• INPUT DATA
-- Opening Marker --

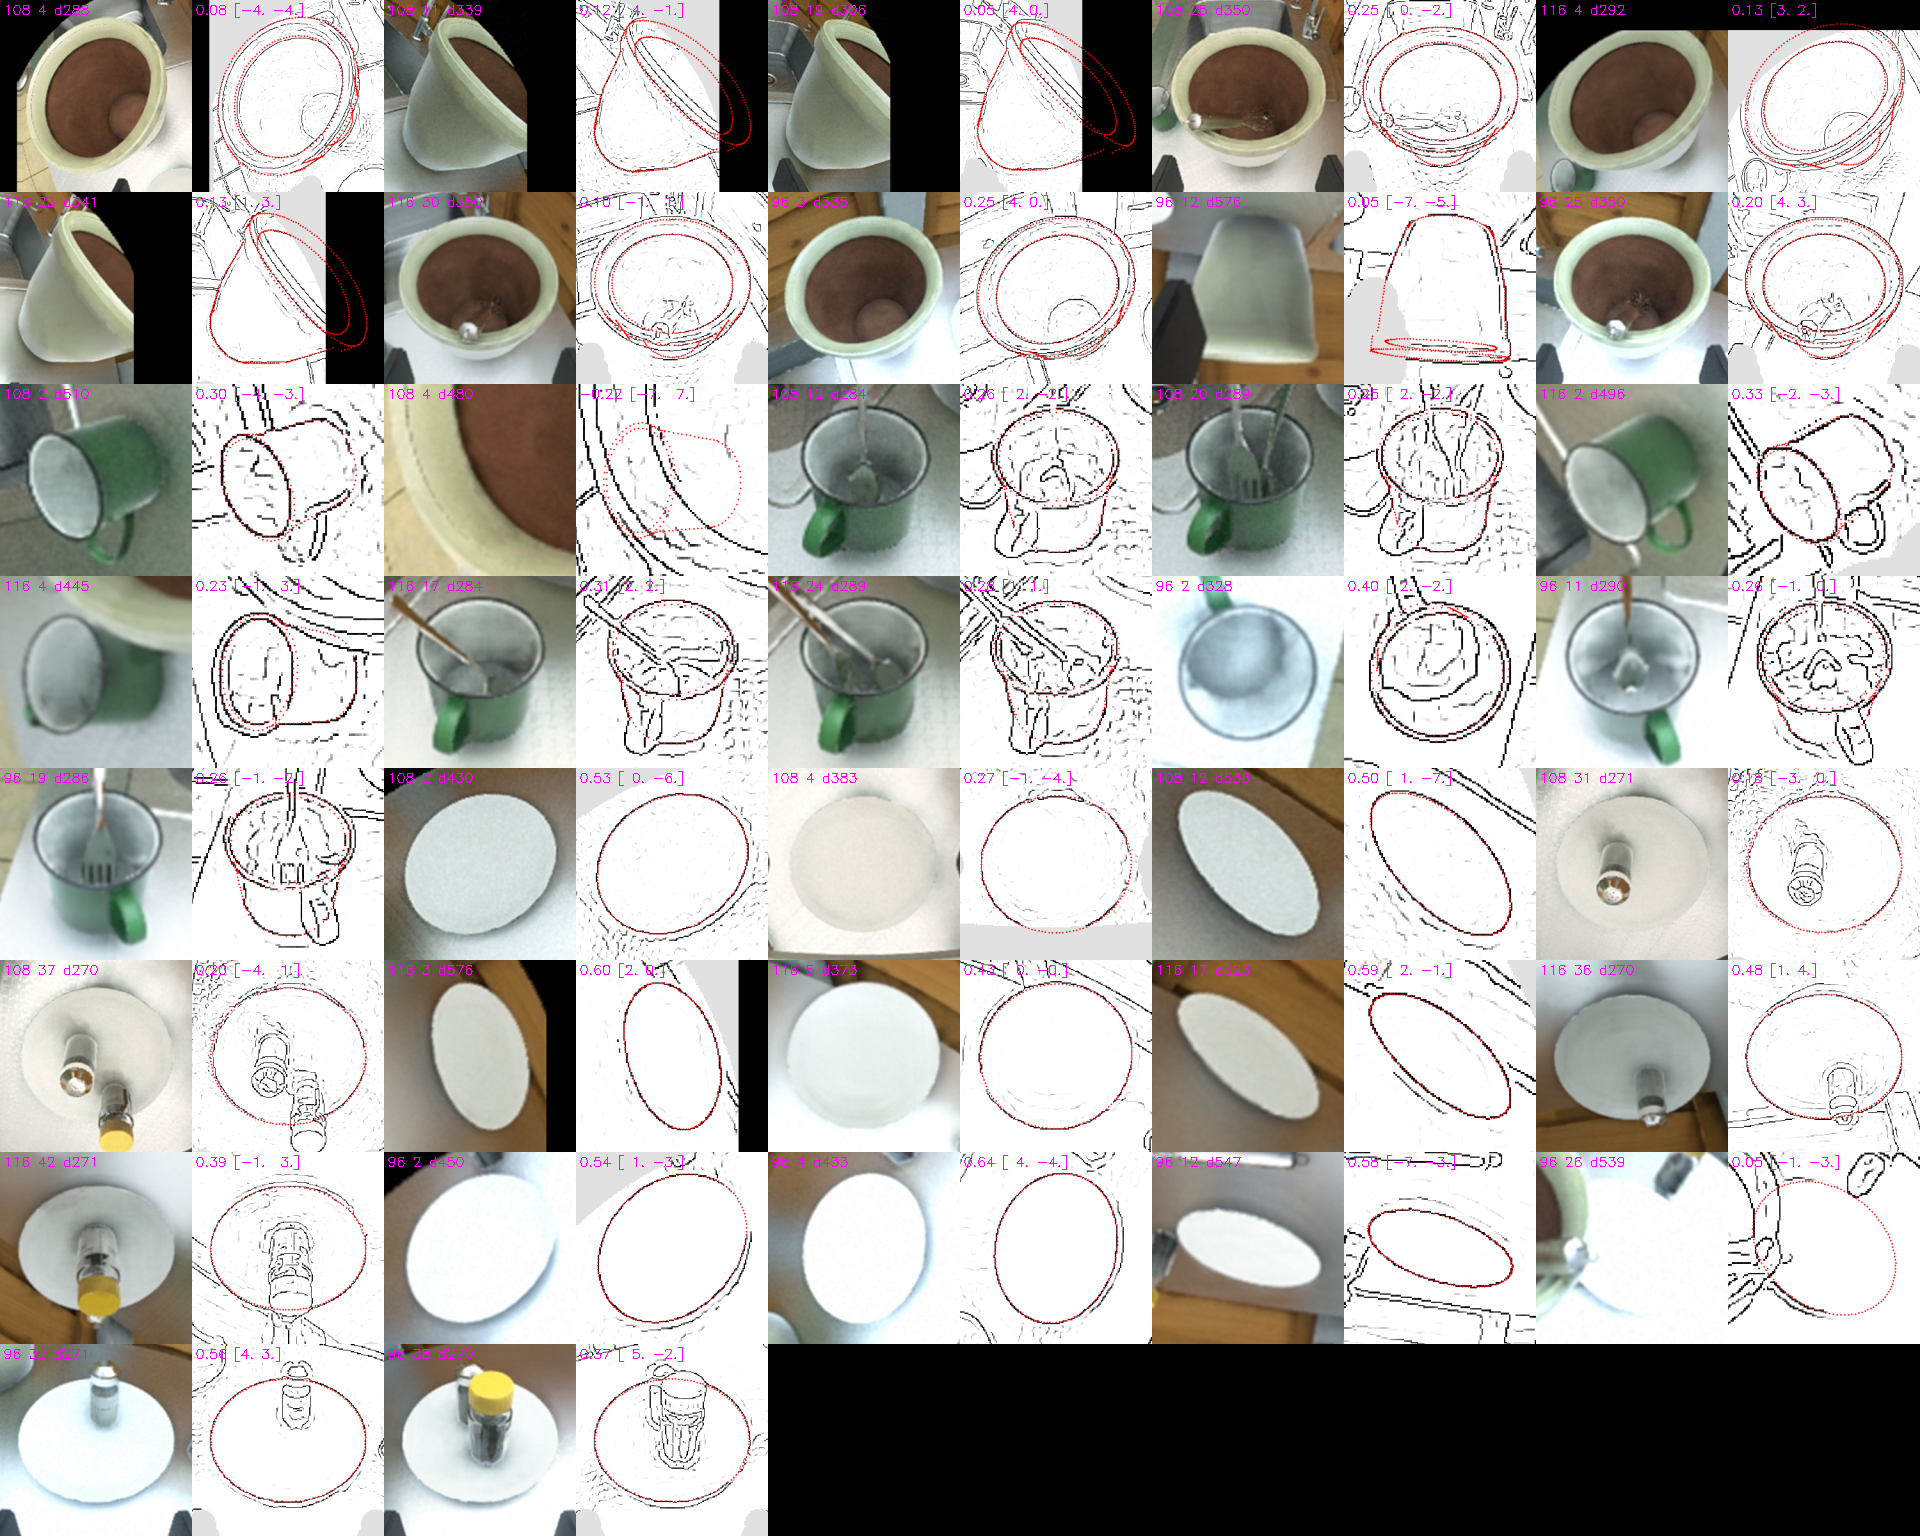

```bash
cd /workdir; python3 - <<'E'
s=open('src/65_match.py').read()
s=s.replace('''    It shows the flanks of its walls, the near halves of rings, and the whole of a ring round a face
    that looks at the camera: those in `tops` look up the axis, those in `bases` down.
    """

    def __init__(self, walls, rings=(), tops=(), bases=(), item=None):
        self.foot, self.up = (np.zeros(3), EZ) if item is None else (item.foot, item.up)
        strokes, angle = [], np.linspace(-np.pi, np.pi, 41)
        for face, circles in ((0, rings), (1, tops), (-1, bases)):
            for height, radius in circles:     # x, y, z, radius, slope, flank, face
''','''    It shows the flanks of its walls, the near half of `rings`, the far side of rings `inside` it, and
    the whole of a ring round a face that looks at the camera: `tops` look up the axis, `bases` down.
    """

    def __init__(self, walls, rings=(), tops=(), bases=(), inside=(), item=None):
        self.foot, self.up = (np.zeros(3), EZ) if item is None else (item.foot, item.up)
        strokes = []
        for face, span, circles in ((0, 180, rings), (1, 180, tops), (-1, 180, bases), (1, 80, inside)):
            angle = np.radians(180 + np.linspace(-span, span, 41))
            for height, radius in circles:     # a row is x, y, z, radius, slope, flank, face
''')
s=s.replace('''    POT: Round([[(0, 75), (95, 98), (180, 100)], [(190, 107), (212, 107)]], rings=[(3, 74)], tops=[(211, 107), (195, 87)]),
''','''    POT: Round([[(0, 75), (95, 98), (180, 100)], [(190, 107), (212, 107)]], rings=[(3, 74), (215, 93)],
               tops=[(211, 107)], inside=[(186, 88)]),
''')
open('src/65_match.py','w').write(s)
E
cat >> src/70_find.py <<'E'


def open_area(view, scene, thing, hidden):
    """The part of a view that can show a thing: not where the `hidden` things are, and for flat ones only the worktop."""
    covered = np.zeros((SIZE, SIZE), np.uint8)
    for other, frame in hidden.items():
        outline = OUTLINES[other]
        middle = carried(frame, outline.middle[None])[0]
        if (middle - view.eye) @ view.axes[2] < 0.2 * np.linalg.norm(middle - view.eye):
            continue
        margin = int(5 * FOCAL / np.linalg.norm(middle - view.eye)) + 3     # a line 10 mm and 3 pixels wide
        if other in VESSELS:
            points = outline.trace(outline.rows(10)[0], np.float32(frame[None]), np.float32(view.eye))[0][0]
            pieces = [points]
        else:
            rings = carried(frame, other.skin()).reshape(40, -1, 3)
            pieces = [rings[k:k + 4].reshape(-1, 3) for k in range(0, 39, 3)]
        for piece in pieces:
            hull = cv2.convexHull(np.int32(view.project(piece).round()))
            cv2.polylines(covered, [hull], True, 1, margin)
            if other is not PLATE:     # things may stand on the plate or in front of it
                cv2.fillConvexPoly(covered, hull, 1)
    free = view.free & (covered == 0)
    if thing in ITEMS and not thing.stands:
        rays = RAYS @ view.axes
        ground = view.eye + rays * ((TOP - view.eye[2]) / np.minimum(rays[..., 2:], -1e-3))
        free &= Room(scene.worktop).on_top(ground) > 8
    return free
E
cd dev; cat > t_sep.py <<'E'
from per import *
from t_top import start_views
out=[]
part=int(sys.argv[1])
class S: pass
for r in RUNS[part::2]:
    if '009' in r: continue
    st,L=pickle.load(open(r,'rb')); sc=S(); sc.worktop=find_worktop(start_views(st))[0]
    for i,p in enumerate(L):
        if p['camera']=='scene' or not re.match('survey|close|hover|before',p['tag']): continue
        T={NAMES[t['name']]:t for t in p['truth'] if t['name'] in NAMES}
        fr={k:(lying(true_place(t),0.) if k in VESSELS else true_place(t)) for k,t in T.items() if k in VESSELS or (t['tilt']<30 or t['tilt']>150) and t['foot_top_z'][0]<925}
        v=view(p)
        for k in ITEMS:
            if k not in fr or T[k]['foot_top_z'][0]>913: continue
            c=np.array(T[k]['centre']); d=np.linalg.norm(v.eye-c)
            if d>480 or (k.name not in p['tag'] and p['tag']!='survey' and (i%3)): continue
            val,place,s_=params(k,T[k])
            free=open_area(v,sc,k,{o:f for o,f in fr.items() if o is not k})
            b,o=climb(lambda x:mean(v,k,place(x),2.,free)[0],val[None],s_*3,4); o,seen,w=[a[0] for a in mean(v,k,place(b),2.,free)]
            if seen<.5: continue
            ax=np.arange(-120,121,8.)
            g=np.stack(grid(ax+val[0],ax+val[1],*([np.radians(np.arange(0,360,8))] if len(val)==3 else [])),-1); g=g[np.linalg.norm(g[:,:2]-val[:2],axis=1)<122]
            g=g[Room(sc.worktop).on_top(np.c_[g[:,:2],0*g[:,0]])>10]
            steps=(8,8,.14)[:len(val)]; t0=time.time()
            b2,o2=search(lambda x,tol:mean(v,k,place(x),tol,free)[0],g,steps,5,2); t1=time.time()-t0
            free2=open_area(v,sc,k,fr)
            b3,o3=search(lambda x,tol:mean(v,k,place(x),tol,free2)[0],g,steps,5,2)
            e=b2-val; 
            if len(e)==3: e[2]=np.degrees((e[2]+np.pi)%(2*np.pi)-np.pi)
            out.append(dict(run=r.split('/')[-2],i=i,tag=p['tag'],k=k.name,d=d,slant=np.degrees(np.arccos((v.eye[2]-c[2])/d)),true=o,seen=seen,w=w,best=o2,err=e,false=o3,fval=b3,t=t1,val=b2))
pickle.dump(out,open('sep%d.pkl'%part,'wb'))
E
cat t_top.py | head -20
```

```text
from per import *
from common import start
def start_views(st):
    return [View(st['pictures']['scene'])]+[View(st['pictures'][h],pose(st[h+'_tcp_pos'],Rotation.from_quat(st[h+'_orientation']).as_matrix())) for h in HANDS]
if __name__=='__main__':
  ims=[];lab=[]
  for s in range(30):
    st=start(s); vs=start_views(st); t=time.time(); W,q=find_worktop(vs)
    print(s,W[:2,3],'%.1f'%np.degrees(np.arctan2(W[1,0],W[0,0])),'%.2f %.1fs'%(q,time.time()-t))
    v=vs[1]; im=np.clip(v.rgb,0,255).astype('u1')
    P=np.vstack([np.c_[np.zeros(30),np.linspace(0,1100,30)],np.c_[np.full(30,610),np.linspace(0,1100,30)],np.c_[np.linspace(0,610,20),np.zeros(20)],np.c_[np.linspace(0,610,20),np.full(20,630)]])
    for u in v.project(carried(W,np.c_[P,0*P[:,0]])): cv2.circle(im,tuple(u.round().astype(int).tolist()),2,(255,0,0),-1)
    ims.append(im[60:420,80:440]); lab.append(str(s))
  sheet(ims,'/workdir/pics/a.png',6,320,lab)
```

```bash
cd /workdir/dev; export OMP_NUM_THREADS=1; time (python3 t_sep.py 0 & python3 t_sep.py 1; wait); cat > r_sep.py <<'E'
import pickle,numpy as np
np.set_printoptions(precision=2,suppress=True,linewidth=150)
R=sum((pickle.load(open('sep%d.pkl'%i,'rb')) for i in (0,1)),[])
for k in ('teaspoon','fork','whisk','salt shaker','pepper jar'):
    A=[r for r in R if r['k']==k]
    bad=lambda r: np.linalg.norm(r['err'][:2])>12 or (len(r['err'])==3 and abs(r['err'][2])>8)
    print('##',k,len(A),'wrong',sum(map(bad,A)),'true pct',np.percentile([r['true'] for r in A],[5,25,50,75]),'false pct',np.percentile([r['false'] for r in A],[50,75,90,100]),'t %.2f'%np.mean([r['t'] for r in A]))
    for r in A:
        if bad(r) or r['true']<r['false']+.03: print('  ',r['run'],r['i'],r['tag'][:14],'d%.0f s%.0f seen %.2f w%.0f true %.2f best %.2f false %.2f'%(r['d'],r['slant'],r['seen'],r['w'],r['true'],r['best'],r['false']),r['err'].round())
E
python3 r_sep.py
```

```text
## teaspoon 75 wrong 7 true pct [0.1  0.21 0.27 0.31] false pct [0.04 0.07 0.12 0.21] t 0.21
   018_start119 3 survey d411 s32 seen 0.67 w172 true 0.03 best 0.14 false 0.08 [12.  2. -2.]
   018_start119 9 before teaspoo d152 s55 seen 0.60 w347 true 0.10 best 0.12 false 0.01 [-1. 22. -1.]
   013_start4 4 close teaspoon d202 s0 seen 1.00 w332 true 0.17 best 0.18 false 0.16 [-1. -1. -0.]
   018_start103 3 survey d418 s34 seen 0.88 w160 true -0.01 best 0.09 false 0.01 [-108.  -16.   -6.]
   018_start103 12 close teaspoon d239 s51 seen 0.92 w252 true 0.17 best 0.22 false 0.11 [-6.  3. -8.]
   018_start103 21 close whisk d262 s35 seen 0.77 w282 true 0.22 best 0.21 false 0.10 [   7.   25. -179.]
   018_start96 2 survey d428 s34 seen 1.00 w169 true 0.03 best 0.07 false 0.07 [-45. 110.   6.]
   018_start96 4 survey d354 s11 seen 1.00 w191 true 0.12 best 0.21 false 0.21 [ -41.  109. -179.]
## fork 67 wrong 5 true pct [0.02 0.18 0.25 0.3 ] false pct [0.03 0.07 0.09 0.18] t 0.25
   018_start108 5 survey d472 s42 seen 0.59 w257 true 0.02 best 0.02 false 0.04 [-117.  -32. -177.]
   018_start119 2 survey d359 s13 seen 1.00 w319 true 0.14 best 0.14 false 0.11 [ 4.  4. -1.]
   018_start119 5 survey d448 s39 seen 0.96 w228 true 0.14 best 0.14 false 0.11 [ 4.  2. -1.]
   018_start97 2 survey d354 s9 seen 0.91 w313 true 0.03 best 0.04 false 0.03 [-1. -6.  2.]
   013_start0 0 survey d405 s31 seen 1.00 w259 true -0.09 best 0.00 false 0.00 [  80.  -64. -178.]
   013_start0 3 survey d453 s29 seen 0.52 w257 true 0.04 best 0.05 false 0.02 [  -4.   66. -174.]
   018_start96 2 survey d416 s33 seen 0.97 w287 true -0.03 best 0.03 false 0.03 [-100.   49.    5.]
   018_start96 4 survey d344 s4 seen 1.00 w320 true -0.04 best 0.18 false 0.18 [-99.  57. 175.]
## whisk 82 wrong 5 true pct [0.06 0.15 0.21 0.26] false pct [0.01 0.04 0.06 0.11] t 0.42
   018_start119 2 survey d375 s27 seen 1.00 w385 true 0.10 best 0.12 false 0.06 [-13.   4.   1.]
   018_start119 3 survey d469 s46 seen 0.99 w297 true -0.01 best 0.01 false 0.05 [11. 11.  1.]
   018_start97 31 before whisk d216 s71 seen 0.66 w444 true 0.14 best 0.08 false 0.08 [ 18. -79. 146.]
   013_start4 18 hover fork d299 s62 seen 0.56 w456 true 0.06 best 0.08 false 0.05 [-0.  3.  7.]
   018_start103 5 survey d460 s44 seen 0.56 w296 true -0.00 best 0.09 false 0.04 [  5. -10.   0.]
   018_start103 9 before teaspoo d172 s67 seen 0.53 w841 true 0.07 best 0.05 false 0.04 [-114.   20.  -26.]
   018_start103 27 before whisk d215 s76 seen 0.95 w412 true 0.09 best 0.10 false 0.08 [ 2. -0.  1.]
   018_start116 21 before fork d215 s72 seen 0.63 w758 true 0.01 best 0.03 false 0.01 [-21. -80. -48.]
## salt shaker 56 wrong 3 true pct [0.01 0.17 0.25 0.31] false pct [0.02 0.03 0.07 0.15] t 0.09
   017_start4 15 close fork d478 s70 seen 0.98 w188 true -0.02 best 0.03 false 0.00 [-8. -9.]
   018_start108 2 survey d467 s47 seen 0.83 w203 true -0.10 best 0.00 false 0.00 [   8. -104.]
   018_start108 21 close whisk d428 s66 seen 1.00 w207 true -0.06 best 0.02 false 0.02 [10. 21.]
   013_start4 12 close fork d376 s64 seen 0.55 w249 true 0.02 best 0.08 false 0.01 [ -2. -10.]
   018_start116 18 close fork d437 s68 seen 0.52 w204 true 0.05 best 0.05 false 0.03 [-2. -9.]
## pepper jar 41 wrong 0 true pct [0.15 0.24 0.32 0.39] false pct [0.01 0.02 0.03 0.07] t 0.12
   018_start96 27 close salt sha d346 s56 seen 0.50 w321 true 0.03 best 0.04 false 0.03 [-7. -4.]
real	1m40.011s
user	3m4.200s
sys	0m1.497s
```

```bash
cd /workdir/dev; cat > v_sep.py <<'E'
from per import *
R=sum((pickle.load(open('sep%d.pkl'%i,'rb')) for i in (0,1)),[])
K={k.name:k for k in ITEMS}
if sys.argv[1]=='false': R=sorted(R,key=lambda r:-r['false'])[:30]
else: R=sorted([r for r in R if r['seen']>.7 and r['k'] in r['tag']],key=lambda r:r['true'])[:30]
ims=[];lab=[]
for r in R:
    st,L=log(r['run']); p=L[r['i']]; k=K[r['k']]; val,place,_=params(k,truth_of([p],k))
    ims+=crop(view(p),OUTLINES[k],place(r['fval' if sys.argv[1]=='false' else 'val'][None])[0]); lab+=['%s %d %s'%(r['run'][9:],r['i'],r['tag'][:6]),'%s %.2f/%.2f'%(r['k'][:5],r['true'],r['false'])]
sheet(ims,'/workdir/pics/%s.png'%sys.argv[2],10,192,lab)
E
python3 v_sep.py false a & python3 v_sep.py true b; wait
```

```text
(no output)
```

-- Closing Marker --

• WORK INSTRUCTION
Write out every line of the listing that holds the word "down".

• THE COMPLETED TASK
    that looks at the camera: those in `tops` look up the axis, those in `bases` down.
    the whole of a ring round a face that looks at the camera: `tops` look up the axis, `bases` down.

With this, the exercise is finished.